Since it is a day off for me today, I decided to give Amazon Relational Database Service a try. Amazon RDS has SQL Server, Oracle and MySQL as databases available.

You can try it out for free if you are a new AWS customer

Amazon RDS for SQL Server – Free Tier

New AWS customers can get started with Amazon RDS for SQL Server for free and receive the following Amazon RDS for SQL Server resources each month for free:

750 hours of Amazon RDS for SQL Server Micro DB Instance usage (running SQL Server Express Edition in a single Availability Zone) – enough hours to run a DB Instance continuously each month

20 GB of database storage

10 million I/Os

20 GB of backup storage for your automated database backups and any user-initiated DB Snapshots

Click here to learn more about the offer.

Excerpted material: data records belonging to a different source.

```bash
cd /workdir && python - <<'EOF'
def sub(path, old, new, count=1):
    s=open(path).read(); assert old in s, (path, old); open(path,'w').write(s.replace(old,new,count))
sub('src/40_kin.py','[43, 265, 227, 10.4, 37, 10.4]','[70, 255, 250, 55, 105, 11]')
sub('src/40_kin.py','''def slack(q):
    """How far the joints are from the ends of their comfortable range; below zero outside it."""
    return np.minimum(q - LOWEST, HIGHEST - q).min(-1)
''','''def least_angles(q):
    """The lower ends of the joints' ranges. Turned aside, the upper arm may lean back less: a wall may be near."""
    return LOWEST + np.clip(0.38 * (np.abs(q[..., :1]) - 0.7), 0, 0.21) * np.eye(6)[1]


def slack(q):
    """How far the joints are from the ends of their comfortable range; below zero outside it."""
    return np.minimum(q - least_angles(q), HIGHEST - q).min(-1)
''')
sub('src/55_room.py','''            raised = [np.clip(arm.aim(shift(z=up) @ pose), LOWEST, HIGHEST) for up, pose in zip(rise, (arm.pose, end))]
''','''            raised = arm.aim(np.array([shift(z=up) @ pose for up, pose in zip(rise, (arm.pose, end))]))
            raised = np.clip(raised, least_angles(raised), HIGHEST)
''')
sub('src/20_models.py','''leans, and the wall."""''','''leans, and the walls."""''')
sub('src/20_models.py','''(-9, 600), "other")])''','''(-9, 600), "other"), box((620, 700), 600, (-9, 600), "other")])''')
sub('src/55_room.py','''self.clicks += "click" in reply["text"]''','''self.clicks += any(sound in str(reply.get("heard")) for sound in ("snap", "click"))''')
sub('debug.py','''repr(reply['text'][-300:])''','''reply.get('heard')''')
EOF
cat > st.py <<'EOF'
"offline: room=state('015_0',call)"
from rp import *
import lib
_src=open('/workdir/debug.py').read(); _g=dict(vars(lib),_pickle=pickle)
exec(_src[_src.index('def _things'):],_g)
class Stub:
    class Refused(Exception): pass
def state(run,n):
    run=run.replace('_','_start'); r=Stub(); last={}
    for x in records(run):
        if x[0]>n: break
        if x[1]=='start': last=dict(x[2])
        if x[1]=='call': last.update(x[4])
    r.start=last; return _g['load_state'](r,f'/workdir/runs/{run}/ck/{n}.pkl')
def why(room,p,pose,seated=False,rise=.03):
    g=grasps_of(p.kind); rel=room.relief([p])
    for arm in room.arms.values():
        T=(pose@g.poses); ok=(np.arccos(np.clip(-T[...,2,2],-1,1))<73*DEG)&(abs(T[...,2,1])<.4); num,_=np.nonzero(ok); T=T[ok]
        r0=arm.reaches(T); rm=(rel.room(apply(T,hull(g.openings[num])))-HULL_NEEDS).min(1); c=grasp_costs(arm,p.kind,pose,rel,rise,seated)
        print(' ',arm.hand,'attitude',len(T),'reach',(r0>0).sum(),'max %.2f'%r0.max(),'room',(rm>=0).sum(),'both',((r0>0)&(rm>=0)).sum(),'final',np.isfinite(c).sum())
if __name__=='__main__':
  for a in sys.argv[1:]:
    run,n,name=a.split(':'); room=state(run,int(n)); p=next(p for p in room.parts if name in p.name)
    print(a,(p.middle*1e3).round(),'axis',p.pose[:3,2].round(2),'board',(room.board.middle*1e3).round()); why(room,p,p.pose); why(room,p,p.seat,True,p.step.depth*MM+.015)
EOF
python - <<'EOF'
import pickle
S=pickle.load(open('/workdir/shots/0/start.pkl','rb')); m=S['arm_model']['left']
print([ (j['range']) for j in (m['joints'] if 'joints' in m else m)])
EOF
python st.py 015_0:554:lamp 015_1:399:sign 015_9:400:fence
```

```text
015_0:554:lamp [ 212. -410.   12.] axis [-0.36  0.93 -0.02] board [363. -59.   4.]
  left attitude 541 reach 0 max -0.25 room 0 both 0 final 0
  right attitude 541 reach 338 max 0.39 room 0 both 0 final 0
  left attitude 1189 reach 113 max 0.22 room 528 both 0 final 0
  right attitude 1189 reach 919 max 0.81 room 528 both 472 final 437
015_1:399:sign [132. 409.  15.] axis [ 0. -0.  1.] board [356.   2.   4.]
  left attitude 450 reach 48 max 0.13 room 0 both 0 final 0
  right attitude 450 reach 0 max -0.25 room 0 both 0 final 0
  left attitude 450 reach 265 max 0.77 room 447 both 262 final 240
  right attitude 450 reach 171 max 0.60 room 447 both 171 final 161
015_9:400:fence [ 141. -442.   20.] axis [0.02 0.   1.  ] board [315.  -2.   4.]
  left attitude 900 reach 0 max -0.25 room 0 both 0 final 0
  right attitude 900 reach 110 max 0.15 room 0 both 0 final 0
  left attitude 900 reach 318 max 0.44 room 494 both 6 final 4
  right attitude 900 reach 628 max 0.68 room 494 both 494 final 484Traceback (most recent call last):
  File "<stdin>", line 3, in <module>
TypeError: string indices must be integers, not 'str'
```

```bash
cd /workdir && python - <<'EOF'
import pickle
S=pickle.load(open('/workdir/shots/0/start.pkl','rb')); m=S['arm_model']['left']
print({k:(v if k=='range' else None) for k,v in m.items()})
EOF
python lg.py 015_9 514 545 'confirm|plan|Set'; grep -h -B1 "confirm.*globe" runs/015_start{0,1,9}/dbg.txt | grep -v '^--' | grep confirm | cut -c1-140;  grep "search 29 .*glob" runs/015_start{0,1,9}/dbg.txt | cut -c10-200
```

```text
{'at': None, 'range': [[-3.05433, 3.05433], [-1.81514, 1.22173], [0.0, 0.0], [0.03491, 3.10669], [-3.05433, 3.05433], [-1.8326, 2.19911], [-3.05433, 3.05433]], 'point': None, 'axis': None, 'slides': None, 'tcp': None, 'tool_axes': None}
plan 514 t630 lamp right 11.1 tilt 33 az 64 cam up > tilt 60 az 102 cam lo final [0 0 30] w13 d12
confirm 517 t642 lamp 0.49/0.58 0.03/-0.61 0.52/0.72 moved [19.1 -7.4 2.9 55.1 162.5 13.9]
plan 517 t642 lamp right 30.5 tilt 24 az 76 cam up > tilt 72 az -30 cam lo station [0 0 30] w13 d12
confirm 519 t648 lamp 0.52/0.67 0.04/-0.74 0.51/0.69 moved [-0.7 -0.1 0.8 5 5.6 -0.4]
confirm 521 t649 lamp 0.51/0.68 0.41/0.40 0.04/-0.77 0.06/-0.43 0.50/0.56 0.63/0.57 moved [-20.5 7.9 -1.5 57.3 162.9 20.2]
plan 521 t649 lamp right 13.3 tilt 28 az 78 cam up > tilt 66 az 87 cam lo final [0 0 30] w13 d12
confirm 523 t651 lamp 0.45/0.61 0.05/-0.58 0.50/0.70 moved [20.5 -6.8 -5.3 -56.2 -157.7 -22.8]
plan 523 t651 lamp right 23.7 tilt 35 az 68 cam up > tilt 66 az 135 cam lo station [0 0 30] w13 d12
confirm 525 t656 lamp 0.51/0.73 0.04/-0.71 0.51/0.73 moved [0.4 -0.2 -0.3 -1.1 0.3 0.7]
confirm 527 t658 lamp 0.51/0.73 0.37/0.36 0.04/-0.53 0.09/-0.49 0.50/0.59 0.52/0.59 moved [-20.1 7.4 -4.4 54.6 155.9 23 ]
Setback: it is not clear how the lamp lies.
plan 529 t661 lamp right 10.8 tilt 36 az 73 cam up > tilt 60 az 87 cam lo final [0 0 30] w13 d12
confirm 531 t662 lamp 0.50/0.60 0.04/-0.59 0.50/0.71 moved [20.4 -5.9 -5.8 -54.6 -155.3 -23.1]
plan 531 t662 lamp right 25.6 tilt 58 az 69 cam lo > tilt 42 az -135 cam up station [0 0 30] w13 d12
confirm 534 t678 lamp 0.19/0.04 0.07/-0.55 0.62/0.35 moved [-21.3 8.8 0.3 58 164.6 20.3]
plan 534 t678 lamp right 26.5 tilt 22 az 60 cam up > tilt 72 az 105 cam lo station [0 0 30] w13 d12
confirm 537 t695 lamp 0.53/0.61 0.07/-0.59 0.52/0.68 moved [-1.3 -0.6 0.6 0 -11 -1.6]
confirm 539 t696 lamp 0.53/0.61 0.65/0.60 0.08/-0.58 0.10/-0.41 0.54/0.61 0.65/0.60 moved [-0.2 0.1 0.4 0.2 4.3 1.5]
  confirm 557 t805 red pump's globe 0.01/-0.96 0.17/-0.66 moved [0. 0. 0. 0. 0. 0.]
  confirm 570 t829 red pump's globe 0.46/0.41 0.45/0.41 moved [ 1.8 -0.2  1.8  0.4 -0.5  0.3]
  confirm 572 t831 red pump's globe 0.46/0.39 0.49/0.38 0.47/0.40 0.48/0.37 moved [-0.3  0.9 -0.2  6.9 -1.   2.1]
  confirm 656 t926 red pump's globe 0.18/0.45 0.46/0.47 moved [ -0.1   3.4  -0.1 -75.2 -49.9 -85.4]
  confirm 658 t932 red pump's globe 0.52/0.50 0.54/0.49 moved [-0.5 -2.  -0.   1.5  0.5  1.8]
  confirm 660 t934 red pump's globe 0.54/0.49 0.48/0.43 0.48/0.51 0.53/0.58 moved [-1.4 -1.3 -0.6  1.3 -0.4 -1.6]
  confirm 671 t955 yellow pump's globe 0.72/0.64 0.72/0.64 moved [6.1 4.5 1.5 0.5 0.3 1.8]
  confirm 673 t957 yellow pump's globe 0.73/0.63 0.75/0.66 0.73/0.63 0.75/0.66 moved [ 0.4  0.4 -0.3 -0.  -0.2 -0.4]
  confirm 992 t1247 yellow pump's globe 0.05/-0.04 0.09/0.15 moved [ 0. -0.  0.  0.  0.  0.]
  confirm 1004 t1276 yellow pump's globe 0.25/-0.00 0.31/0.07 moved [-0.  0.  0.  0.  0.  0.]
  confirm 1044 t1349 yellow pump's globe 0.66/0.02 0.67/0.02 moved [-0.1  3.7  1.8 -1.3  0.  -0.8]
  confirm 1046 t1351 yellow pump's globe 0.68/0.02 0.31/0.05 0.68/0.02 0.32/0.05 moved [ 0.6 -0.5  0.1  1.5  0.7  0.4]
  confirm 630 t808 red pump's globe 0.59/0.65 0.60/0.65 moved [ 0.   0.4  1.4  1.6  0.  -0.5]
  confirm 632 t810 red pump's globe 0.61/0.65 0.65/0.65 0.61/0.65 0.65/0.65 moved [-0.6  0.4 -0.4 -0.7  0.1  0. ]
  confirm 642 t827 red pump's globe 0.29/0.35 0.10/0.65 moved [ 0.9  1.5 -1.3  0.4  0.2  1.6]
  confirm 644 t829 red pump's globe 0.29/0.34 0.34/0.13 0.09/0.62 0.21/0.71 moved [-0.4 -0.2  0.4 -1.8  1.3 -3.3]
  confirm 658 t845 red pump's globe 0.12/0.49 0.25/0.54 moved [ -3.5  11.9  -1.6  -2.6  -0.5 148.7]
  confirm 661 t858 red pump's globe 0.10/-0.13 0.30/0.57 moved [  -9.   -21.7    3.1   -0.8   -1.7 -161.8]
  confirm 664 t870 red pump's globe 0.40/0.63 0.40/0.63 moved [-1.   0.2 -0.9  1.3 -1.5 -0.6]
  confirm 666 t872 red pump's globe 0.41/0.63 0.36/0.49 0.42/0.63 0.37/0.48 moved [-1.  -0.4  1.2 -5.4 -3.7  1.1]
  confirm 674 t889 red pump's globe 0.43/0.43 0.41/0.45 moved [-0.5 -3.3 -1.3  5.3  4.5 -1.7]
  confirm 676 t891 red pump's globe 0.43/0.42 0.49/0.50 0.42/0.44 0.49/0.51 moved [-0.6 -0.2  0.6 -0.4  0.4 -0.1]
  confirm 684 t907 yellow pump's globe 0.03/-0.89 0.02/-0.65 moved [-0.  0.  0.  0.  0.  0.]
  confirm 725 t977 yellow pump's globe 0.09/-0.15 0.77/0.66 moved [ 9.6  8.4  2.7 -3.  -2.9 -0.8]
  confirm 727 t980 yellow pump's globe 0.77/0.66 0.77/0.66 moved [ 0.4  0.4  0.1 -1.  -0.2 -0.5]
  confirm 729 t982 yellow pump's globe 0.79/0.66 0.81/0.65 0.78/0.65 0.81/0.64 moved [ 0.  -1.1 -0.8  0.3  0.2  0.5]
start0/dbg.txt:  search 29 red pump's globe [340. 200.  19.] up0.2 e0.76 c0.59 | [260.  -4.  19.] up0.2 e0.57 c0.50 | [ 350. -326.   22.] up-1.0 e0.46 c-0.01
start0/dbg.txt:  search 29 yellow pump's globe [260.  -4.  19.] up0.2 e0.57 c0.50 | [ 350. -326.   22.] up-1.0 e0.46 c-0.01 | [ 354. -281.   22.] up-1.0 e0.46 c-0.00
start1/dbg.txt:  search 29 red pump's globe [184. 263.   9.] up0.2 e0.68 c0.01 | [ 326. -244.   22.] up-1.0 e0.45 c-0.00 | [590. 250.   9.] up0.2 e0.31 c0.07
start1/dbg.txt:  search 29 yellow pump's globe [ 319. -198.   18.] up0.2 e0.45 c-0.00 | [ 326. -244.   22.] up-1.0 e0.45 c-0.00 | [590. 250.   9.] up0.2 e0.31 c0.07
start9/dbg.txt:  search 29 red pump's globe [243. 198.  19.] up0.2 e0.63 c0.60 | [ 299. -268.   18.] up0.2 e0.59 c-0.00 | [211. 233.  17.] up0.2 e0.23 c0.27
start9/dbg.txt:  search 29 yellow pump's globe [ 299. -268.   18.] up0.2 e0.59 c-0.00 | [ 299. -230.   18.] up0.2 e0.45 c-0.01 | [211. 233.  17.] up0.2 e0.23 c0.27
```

You can find all the details here: http://aws.amazon.com/rds/free/

Here is what is available for SQL Server

_Micro DB Instance

630 MB memory, Up to 2 ECU (for short periodic bursts), 64-bit platform, Low I/O Capacity, Provisioned IOPS Optimized: No

Small DB Instance

1.7 GB memory, 1 ECU (1 virtual core with 1 ECU), 64-bit platform, Moderate I/O Capacity, Provisioned IOPS Optimized: No

Medium DB Instance

3.75 GB memory, 2 ECU (1 virtual core with 2 ECU), 64-bit platform, Moderate I/O Capacity, Provisioned IOPS Optimized: No

Large DB Instance

7.5 GB memory, 4 ECUs (2 virtual cores with 2 ECUs each), 64-bit platform, High I/O Capacity, Provisioned IOPS Optimized: 500Mbps

Extra Large DB Instance

15 GB of memory, 8 ECUs (4 virtual cores with 2 ECUs each), 64-bit platform, High I/O Capacity, Provisioned IOPS Optimized: 1000Mbps

High-Memory Extra Large DB Instance

17.1 GB memory, 6.5 ECU (2 virtual cores with 3.25 ECUs each), 64-bit platform, High I/O Capacity, Provisioned IOPS Optimized: No

High-Memory Double Extra Large DB Instance

34 GB of memory, 13 ECUs (4 virtual cores with 3,25 ECUs each), 64-bit platform, High I/O Capacity, Provisioned IOPS Optimized: No

High-Memory Quadruple Extra Large DB Instance

68 GB of memory, 26 ECUs (8 virtual cores with 3.25 ECUs each), 64-bit platform, High I/O Capacity, Provisioned IOPS Optimized: 1000Mbps

Once you have signed up and have been verified over the phone, you can create an instance. Create a database is very very easy. You start up a wizard, fill in some info and you are ready to go.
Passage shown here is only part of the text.